Владимир не смог ничего сказать в ответ на это. Он часто задавался тем же вопросом. Как бы вспомнив начало беседы, он нахмурился и отставил чашку со странным, но ароматным напитком.
– Ты была близка с Юрой.
– Не в общепринятом смысле… До этого не дошло, – добавила она, покраснев.
– Но все же ты думаешь о нем.
– Потому что напоролась так же, как ты. Неопытная была, возвышенная дурочка. Помнишь, как Юра спорил с Виктором? А ведь он ему втайне поклонялся, боялся и благоговел. Я это поняла не сразу, и это так поразило меня, что я потом долго думала о причине вещей, о природе человека, о том, как изломать, истрепать его могут неверные, да даже верные решения и поведение родителей, друзей, окружающих. «Чем ярче вспышка, тем сильней раскаяние», – говорил он, когда не хотел делать что-то, что пугало его, но желая при отказе еще и выглядеть избавителем, мудрым и заботливым. Бывают же вспышки, ведущие к очищению и обновлению.
– Может, ты слегка передергиваешь? Невозможно ведь понять, что именно движет самыми потаенными струнами души человека, даже если он близок тебе. Может, им руководили иные мотивы, а такая интерпретация доступна лишь твоему сугубо субъективному восприятию. Большинство людей этого не понимают, оттого и недомолвки, ссоры и беды. Но, стоит начать диалог, это само собой отметается.
– Возможно, но, поверь, некоторые люди не так сложны, как ты привык думать, и читаются довольно точно, для этого даже не надо залезать им в душу щипцами беседы. Порой человек лишь кажется замысловато слепленным, а, открой его – движет им одно не слишком героическое и даже на удивление маленькое нутро. Главное – как хорошо он пускает пыль в глаза и умеет выглядеть значительным.
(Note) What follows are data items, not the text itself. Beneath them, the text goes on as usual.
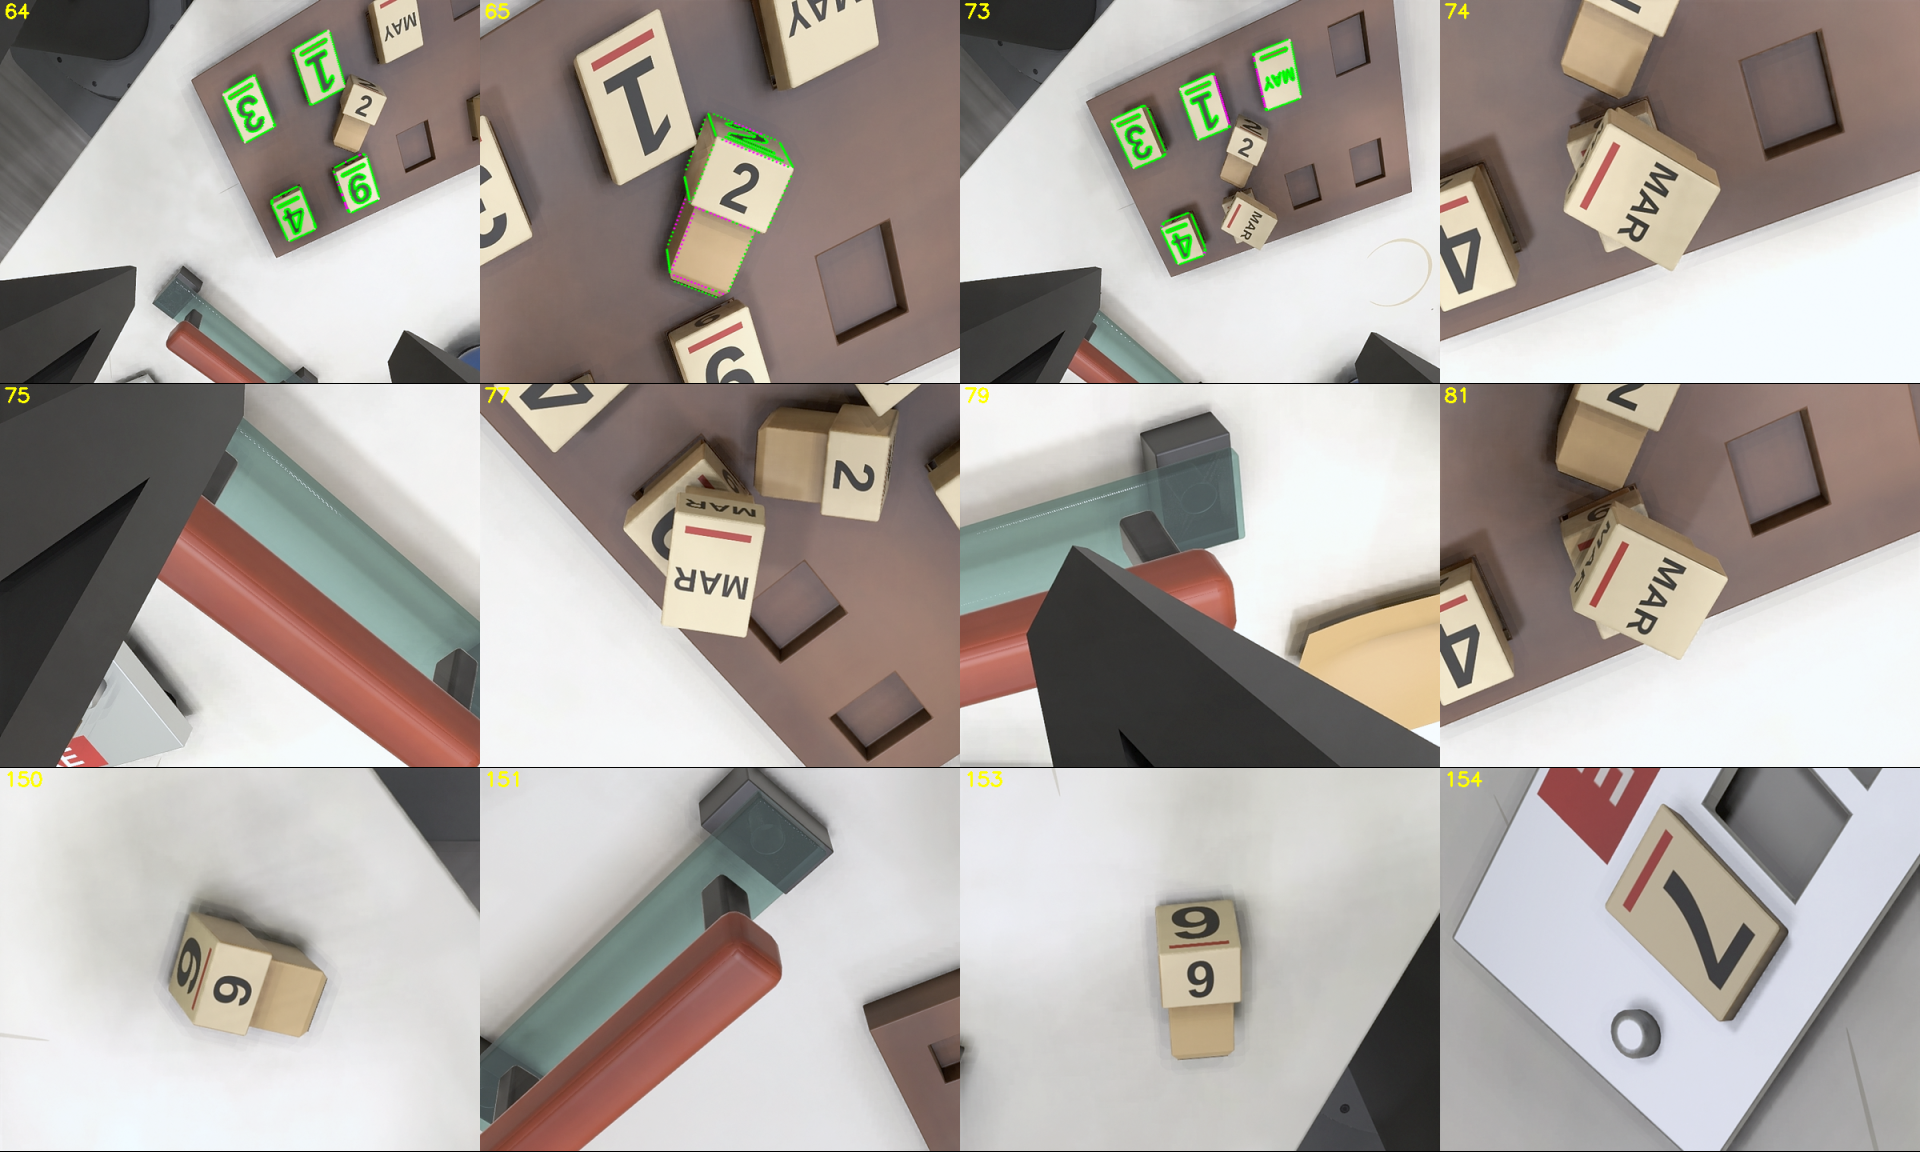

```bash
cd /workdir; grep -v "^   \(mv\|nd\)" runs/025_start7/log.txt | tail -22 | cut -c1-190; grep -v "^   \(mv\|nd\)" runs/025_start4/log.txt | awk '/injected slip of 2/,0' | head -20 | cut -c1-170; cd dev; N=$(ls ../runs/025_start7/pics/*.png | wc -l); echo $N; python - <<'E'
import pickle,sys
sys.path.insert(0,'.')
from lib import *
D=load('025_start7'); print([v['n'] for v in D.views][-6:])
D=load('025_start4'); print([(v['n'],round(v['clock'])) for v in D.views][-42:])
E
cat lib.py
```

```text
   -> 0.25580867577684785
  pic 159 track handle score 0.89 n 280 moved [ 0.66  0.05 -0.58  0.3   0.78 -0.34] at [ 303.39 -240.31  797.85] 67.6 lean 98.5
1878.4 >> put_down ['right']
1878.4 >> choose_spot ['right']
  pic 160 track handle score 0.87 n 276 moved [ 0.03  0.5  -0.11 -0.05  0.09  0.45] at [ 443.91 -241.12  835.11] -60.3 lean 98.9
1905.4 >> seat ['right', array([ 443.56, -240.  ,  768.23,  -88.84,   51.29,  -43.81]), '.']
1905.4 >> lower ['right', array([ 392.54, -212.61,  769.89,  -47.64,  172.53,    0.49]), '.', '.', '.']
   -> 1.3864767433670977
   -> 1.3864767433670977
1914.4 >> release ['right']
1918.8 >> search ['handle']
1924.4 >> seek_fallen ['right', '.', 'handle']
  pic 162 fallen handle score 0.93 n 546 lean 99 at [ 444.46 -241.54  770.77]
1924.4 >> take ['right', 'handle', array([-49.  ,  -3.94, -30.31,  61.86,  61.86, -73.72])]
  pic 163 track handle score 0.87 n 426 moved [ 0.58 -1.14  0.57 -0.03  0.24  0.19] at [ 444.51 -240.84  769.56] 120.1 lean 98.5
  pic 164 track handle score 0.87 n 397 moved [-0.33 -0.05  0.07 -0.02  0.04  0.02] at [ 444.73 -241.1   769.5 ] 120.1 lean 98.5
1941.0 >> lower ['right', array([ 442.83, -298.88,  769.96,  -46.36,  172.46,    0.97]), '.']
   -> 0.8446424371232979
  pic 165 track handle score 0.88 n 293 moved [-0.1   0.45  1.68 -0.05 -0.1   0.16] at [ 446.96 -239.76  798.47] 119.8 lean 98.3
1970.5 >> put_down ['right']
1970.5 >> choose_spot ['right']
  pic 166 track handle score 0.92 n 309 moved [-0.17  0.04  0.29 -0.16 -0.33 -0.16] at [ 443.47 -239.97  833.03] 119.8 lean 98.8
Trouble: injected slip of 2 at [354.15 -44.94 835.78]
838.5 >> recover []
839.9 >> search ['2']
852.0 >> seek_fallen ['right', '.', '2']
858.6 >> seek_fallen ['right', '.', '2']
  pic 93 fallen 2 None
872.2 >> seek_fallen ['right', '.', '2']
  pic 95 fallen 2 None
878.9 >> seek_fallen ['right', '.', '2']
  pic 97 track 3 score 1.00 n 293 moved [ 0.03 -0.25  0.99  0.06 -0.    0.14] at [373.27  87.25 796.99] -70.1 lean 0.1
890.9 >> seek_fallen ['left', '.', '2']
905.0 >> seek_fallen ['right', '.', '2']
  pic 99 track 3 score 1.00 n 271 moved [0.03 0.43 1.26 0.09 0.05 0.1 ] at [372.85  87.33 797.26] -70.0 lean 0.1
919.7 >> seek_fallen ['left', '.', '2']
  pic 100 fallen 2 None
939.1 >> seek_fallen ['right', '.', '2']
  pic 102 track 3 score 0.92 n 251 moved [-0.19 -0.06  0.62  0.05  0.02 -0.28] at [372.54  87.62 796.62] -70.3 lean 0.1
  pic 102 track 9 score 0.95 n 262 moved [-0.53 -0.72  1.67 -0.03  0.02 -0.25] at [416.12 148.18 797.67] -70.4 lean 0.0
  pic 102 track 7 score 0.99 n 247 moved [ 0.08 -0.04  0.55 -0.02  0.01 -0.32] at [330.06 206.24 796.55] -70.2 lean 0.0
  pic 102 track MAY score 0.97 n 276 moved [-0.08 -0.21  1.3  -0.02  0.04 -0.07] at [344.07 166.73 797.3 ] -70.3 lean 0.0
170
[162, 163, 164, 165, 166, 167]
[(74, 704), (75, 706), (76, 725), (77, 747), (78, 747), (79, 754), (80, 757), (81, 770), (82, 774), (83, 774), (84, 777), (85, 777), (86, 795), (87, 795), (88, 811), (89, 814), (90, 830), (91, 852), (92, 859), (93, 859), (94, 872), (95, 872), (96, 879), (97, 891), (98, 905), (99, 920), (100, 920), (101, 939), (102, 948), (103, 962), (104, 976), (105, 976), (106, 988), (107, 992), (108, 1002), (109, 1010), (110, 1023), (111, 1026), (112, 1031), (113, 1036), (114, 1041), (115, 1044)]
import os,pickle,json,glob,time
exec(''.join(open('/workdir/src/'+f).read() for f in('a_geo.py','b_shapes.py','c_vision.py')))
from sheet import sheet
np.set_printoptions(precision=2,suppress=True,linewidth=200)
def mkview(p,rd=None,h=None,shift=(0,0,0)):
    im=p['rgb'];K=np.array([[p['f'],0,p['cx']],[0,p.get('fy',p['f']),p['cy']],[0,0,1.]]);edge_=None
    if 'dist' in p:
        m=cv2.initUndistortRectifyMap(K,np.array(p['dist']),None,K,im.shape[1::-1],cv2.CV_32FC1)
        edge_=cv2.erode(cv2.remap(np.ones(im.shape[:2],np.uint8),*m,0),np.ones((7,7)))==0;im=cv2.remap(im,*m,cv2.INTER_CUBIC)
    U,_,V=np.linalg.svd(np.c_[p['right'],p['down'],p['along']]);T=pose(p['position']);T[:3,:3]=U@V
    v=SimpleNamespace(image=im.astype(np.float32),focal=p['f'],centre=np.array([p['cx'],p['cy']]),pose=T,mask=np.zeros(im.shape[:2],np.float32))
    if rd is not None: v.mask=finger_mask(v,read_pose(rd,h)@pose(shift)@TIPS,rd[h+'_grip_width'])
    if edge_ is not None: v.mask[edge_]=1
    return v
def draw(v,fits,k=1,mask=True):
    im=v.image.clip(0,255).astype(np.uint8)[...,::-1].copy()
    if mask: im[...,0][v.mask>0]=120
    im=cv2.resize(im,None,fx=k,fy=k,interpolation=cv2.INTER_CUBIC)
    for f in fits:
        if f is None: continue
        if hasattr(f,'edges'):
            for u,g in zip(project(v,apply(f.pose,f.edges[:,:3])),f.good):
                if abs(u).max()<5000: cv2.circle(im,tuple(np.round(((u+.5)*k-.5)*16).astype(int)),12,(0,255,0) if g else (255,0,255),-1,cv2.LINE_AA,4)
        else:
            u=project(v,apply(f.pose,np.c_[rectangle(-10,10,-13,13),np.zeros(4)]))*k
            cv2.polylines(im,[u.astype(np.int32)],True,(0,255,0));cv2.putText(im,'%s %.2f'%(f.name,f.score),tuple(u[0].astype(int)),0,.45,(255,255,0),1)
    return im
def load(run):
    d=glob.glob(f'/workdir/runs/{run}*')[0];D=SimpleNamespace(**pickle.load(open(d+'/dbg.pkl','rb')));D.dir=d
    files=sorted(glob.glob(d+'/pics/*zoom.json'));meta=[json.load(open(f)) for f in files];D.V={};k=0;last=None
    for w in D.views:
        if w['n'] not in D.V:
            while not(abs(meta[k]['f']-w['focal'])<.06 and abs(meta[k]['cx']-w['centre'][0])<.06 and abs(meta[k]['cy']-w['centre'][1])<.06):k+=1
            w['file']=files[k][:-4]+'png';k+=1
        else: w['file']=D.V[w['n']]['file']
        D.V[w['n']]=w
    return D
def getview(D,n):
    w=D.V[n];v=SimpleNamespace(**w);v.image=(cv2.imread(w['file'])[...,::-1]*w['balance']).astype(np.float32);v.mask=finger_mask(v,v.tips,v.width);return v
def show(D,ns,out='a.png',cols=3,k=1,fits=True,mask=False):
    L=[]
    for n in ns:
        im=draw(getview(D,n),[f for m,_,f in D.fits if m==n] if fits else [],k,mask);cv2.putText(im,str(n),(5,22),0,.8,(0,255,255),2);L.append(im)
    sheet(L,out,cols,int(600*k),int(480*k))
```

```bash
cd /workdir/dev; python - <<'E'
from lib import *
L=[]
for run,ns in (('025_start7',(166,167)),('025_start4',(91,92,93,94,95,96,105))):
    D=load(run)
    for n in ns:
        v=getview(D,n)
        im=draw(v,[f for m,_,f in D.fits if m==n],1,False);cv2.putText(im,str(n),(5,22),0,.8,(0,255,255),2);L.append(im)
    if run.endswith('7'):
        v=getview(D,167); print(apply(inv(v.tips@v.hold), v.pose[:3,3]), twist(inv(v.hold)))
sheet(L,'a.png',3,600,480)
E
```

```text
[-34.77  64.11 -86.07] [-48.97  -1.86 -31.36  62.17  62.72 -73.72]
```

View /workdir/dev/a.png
На беду по-прежнему человечество встречает по одежке. А иногда и всю жизнь покупается на это. Как меня неизменно раздражают эти разговоры слабаков, которые за принципами прячут несостоятельность, а выглядят при этом как герои. Юра именно такой. Он говорил о справедливости, о чести очень убежденно, хотя сам не следовал собственным канонам. Но верил в то, что живет правильно, ведь главное – мысли, а дело – игра. Больше всего горя окружающим причиняют либо принципиальные, либо совсем беспринципные. Принципиальные не могут ради идеи прогнуться под ситуацию, помочь человеку выйти из безвыходного. Они будут со скорбным лицом стоять у могилы друга и, не понимая, что погубили его, твердить о чести и совести, прекрасно сознавая, как изумительно смотрятся со стороны.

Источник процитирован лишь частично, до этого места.